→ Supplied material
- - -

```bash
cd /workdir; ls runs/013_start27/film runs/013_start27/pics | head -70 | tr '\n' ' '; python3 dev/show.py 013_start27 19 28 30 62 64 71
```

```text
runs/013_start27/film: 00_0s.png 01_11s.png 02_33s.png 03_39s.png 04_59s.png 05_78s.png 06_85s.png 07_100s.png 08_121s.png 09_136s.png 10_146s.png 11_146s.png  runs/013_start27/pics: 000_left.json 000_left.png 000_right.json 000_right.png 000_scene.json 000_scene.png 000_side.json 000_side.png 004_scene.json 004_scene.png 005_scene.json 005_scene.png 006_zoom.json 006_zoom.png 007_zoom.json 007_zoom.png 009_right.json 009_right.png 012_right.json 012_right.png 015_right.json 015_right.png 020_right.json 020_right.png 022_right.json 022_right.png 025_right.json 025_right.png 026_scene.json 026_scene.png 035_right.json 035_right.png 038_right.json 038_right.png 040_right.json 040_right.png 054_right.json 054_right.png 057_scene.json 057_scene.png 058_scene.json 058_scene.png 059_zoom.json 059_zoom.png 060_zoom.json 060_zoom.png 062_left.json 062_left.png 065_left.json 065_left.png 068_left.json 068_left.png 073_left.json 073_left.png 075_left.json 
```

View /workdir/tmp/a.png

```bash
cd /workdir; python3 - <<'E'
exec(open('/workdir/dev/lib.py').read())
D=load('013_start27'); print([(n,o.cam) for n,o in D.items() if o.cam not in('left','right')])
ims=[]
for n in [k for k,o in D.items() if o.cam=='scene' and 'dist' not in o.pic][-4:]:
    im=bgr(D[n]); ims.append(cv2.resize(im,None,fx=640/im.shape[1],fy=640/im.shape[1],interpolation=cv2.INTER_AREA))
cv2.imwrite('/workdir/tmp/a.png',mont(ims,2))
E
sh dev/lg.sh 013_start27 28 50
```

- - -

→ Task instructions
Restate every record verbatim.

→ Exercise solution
```bash
cd /workdir; ls runs/013_start27/film runs/013_start27/pics | head -70 | tr '\n' ' '; python3 dev/show.py 013_start27 19 28 30 62 64 71
```

```text
runs/013_start27/film: 00_0s.png 01_11s.png 02_33s.png 03_39s.png 04_59s.png 05_78s.png 06_85s.png 07_100s.png 08_121s.png 09_136s.png 10_146s.png 11_146s.png  runs/013_start27/pics: 000_left.json 000_left.png 000_right.json 000_right.png 000_scene.json 000_scene.png 000_side.json 000_side.png 004_scene.json 004_scene.png 005_scene.json 005_scene.png 006_zoom.json 006_zoom.png 007_zoom.json 007_zoom.png 009_right.json 009_right.png 012_right.json 012_right.png 015_right.json 015_right.png 020_right.json 020_right.png 022_right.json 022_right.png 025_right.json 025_right.png 026_scene.json 026_scene.png 035_right.json 035_right.png 038_right.json 038_right.png 040_right.json 040_right.png 054_right.json 054_right.png 057_scene.json 057_scene.png 058_scene.json 058_scene.png 059_zoom.json 059_zoom.png 060_zoom.json 060_zoom.png 062_left.json 062_left.png 065_left.json 065_left.png 068_left.json 068_left.png 073_left.json 073_left.png 075_left.json 
```

View /workdir/tmp/a.png

```bash
cd /workdir; python3 - <<'E'
exec(open('/workdir/dev/lib.py').read())
D=load('013_start27'); print([(n,o.cam) for n,o in D.items() if o.cam not in('left','right')])
ims=[]
for n in [k for k,o in D.items() if o.cam=='scene' and 'dist' not in o.pic][-4:]:
    im=bgr(D[n]); ims.append(cv2.resize(im,None,fx=640/im.shape[1],fy=640/im.shape[1],interpolation=cv2.INTER_AREA))
cv2.imwrite('/workdir/tmp/a.png',mont(ims,2))
E
sh dev/lg.sh 013_start27 28 50
```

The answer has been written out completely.